According to Wikipedia, Robert C Martin (aka Uncle Bob) came up with the SOLID design principles in the early 2000s and Michael Feathers came up with the mnemonic acronym to help people remember them. The SOLID principles are meant to help people design code that’s easy to maintain and extend, which keeps future maintenance programmers from wanting to throw chairs at them :)
Uncle Bob has an excellent summary of what SOLID stands for on his site, so I’ll just quote him here:
The Single Responsibility Principle | A class should have one, and only one, reason to change. |
The Open Closed Principle | You should be able to extend a classes behavior, without modifying it. |
The Liskov Substitution Principle | Derived classes must be substitutable for their base classes. |
The Interface Segregation Principle | Make fine grained interfaces that are client specific. |
The Dependency Inversion Principle | Depend on abstractions, not on concretions. |
Let’s start with the S, the single responsibility principle. Why is it so important that a class only have one reason to change? Because that means it’s only responsible for one thing. Classes that are responsible for only one thing have conceptual integrity, which is an enormous part of writing code than anyone else can ever use and one of the most important things The Mythical Man Month talks about. Conceptual integrity is kind of a tough concept to nail down, though. I would say that a project that has a high level of conceptual integrity is consistent, it has a predictable design. All of the classes at any given layer of your architecture should behave largely the same way so another programmer doesn’t have to spend hours figuring out how each individual class behaves so she can add her feature.
A surprising number of best practices in software development are about accepting that development is incredibly easy to screw up and attempting to make it harder to make a complete hash of things. If you’re working on a very small project like an assignment in college, it really doesn’t matter whether your project has conceptual integrity. If it’s simple enough that you can hold the whole thing in your head or if it’s something you spend a week building before you hand it in and then never look at it again, you can get away with whatever ridiculous mish-mash of design concepts you want. Where conceptual integrity becomes a huge fucking deal is when you’re maintaining a large system over multiple years.

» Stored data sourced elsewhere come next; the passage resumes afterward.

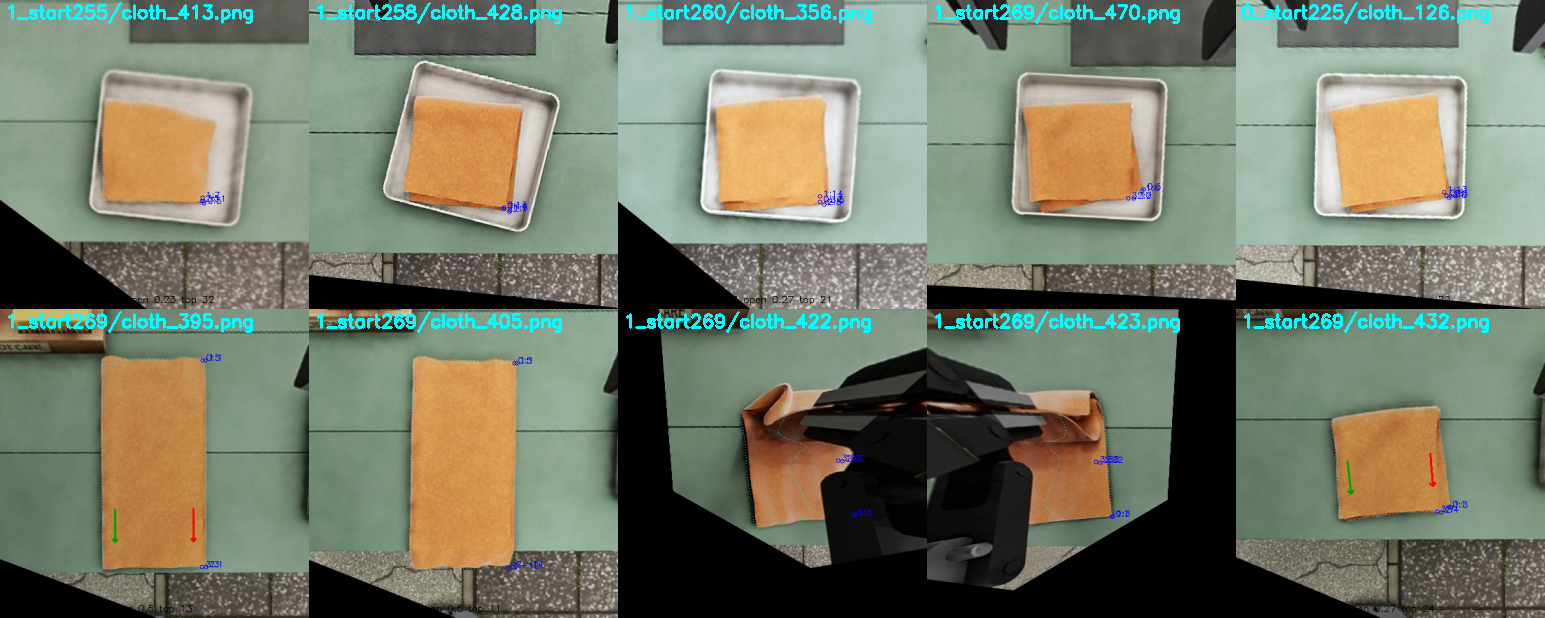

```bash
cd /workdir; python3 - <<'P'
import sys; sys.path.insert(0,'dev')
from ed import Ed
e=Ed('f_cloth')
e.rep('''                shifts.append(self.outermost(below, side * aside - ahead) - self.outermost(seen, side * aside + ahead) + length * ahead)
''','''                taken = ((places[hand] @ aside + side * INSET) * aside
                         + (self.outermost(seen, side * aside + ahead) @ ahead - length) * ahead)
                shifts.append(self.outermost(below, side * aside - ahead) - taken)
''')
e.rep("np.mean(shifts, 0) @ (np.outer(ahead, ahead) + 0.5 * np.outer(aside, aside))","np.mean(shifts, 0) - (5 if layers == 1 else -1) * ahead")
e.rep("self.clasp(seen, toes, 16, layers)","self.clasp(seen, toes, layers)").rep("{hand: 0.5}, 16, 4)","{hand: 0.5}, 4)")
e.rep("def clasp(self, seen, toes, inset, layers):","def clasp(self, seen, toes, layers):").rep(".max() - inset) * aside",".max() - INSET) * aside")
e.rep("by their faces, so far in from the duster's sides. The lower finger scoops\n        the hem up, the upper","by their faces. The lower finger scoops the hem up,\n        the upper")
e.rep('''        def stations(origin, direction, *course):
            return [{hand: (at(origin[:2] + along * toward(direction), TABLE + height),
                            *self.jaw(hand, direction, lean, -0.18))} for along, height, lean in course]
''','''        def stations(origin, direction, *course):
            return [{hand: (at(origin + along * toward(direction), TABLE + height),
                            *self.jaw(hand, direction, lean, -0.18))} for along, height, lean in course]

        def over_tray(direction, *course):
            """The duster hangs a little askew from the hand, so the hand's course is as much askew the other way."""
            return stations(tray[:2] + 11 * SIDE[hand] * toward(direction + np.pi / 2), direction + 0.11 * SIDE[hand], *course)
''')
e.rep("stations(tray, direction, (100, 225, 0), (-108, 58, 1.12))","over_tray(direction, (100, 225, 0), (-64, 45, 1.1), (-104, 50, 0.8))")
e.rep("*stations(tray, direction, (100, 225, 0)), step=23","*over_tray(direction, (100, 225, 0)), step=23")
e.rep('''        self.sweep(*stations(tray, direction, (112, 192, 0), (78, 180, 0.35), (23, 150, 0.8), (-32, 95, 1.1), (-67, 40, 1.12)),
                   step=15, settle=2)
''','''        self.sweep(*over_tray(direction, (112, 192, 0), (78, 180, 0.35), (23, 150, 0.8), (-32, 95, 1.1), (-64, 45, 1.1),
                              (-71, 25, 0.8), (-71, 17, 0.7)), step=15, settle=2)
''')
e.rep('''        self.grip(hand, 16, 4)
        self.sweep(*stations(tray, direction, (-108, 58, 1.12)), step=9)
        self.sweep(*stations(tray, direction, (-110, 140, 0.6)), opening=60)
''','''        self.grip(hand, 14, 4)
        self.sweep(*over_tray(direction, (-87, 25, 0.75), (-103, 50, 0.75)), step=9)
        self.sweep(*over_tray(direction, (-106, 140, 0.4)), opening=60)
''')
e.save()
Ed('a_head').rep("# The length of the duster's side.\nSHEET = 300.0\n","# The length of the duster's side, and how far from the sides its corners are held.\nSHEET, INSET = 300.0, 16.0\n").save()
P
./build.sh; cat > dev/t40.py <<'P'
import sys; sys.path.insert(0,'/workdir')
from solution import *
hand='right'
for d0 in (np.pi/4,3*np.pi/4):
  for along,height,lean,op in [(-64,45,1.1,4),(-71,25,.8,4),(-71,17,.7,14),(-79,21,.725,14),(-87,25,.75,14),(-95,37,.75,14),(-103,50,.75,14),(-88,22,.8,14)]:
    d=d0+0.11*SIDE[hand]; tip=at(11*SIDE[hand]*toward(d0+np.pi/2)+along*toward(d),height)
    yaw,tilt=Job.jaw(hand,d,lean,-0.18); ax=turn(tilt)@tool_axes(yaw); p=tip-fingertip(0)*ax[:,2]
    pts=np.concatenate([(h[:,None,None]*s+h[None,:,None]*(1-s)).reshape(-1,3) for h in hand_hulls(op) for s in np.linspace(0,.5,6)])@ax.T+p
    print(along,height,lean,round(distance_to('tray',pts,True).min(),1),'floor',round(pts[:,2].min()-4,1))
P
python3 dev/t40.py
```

College/university/bootcamps are great and you’ll learn lots, but one thing that’s very difficult to teach in a limited amount of time is what it’s actually like to maintain an existing system. All of the things you can get away with in tiny throwaway projects just do not work on larger projects that might survive for ten years or more. Every tiny mistake that you make in the beginning gets magnified by years and years of decisions built on top of it.
For example, at a previous job I chose a convoluted hash structure to store the data I needed to build an interface. It seemed like a good idea when I built it, but as the requirements changed – requirements always change, don’t kid yourself on that front – the cracks started to show. I had come up with a brittle design that was extremely difficult to extend. As I tried to force my data structure to support more and more features it just became more and more of a mess. I ended up having to apologize a whole lot to the dev who ended up maintaining that monstrosity after I left and I wouldn’t have been surprised if he had to scrap the whole thing and rebuild it sensibly.

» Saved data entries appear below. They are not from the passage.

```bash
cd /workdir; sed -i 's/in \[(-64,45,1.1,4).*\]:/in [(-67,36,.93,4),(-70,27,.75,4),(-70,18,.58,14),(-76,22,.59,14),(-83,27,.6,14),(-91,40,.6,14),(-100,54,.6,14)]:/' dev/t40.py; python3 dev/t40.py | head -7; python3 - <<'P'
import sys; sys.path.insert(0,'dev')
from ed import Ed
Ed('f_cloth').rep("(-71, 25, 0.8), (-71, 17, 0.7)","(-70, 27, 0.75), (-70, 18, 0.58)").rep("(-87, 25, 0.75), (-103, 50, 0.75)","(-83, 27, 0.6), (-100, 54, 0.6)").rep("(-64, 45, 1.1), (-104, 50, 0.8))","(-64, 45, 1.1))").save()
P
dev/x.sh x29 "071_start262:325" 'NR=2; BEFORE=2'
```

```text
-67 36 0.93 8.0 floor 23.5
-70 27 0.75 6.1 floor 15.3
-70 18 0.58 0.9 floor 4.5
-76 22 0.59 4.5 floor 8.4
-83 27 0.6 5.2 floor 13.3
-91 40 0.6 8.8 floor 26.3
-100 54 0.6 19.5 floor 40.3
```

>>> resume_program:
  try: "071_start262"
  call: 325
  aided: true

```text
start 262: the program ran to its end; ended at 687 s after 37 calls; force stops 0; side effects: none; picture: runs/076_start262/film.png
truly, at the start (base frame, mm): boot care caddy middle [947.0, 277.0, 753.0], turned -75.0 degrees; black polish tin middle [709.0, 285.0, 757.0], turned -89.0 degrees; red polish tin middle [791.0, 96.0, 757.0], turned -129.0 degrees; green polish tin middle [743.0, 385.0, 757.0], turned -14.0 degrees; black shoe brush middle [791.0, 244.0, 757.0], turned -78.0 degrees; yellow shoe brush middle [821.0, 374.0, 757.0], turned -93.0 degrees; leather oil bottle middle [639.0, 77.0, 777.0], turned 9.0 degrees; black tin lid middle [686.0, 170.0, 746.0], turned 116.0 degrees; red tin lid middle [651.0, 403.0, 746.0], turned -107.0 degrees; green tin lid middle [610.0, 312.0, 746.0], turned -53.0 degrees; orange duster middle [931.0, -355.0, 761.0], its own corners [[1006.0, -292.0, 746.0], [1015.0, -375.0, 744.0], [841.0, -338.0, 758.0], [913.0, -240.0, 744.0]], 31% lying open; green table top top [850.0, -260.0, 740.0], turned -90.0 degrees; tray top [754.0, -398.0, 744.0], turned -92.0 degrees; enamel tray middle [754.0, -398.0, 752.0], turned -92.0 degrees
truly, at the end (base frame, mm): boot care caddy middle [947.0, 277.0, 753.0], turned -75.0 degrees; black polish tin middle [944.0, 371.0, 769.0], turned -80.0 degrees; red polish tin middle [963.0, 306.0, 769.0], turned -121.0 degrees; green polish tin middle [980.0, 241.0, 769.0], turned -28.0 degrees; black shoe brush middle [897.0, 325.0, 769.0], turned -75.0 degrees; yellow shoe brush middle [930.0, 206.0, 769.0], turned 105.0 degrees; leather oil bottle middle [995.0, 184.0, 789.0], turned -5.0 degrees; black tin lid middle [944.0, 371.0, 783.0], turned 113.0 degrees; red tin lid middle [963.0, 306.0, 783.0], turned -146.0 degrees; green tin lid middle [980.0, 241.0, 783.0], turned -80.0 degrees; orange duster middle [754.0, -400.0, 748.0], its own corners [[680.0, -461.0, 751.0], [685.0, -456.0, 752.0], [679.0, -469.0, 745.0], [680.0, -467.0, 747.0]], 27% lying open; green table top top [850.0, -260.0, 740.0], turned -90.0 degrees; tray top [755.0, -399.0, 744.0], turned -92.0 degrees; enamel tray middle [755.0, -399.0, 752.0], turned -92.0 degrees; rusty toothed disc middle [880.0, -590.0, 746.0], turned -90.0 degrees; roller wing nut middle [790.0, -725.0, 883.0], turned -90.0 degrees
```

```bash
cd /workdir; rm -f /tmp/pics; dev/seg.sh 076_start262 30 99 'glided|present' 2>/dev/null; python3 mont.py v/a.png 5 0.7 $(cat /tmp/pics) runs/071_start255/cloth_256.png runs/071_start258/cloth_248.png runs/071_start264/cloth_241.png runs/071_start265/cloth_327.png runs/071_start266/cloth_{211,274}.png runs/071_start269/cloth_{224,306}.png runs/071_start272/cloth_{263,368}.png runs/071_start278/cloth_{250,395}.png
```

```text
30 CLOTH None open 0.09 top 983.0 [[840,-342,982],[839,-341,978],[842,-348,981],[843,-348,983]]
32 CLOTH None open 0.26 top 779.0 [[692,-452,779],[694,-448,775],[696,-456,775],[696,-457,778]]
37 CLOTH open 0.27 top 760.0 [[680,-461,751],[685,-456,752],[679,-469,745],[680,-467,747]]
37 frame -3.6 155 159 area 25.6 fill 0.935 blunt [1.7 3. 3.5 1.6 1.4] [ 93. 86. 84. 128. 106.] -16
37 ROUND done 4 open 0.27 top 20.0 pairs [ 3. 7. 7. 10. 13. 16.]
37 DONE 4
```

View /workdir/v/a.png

Even if conceptual integrity doesn’t seem like a big deal at this point in your studies or career, trust me, it will come back to bite you soon enough. The more things your class does the longer it takes another dev to figure out how to use it. That other dev could also be you six months from now when you’ve forgotten all the fiddly little details of how you built that class. The less predictable your codebase is, the more time you waste re-learning things every time you use a given class.
It probably doesn’t sound that bad to have to relearn one class before you use it. It only takes a few minutes, right? Where things get ugly is where you have to relearn “just one class” five times to get a feature done or even worse, when you didn’t realize you needed to relearn that class because the whole rest of that layer worked the same way so you reasonably assumed that class did too. You get some really interesting bugs when just one of these things isn’t like the others and what’s worse, they’re especially difficult to catch with unit tests because hardly anyone thinks to test for the possibility that this one class doesn’t behave like all of the other classes like it.

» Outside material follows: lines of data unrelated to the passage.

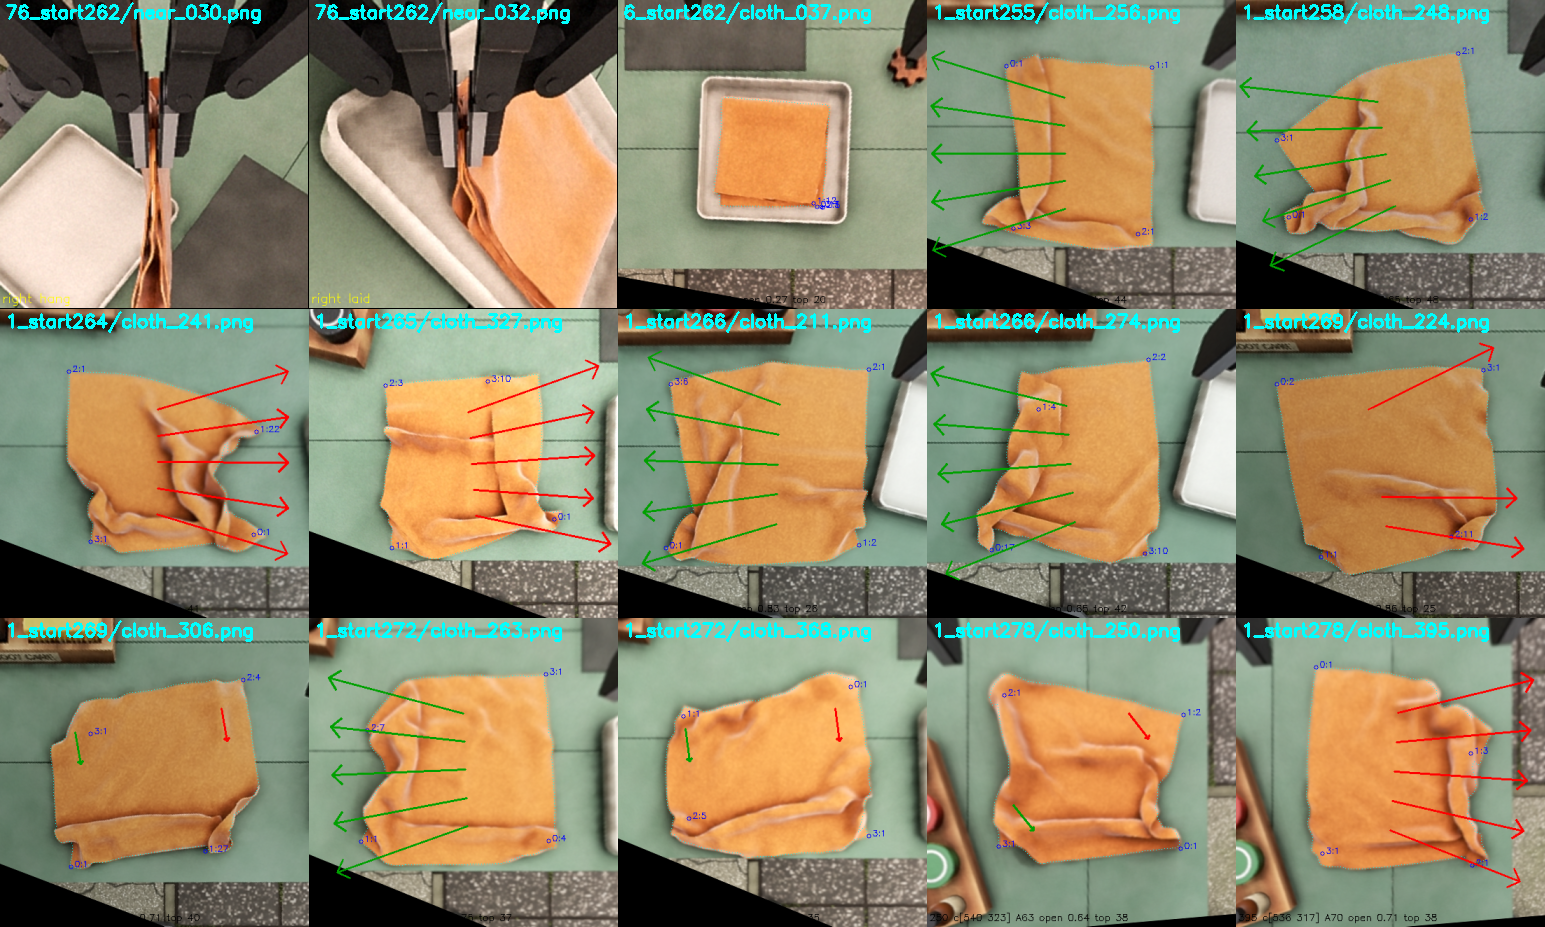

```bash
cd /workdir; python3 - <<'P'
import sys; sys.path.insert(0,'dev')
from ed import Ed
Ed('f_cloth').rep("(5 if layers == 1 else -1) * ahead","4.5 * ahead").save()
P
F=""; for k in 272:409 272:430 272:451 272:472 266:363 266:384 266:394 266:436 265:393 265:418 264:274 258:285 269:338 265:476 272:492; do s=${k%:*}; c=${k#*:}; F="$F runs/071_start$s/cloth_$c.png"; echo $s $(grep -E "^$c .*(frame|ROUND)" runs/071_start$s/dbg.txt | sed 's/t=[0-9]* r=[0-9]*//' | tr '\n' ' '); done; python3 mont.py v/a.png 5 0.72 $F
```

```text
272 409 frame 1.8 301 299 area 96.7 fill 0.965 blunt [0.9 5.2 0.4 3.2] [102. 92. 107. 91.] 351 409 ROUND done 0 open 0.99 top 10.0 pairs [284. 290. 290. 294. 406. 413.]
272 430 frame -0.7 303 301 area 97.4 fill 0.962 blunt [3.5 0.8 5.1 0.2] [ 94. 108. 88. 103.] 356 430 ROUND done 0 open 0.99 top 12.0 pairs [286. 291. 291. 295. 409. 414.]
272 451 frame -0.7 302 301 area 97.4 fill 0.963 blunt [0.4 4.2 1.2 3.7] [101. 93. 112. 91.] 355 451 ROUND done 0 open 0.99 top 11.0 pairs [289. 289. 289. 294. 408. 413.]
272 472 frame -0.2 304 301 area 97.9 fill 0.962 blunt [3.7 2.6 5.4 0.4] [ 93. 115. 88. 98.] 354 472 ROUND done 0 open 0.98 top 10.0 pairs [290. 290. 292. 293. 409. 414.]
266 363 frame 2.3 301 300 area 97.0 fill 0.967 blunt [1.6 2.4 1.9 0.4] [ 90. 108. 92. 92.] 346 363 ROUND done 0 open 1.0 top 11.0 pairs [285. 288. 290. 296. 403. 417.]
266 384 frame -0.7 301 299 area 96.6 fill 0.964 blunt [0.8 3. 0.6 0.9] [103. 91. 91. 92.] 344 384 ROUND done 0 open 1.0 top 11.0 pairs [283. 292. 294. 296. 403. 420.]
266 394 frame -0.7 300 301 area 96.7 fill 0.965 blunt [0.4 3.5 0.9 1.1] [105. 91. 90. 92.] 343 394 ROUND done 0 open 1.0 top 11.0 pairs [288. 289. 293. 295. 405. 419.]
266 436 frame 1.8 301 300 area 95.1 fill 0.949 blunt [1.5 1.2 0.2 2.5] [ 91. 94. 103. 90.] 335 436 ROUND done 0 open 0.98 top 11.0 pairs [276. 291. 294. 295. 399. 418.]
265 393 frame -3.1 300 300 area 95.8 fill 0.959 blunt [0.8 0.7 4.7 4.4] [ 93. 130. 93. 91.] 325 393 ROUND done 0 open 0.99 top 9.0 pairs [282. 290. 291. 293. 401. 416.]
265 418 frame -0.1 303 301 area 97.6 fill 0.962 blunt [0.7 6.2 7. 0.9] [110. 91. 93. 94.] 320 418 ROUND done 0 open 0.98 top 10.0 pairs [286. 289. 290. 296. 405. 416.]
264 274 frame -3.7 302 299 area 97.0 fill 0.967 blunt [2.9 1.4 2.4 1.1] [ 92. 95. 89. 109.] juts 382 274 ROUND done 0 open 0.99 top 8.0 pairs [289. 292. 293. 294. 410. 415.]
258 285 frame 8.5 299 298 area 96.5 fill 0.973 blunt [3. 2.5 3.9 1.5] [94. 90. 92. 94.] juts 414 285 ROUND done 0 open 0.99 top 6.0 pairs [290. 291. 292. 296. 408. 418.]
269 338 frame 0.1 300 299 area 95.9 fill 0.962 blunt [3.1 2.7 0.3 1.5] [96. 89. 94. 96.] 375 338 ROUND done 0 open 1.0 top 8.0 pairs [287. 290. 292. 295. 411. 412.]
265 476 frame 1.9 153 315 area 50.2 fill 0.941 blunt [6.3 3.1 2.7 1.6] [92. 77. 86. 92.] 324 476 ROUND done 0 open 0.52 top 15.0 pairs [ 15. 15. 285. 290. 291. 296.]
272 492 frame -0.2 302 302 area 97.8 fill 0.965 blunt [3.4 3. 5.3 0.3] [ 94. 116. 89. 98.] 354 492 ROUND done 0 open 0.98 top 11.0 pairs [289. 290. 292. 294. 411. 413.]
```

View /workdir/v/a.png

The more areas a class has responsibility for, the less predictable it is. If I have a service that retrieves data from a store (maybe it’s a relational db, maybe it’s a nosql db or a cache), I can pretty safely make assumptions about what the get and save methods do. But if I have a service that retrieves data and formats it for display, I can’t know it formats things the same way as all the other controller classes or if it does any special business logic until I go and look.
The more areas a class has responsibility for, the more other classes have to change if it changes. A class that just represents database data only changes if we add new fields to the database. If we add a new field, it’s completely logical and predictable that other classes that use that class might need to change to handle the new field. If a class handles retrieval and some business logic, then it’s much harder to find all of the classes that need to change if that class changes and it’s much more likely that we might miss something that needs to change too. It sounds stupid if you’re used to teeny tiny projects, but this is stuff that actually happens when you have a codebase of over a thousand classes. The more your project does, the more careful you have to be about keeping everything tidy. Think about that poor maintenance programmer and don’t make her wish she could hunt you down and pelt you with tomatoes.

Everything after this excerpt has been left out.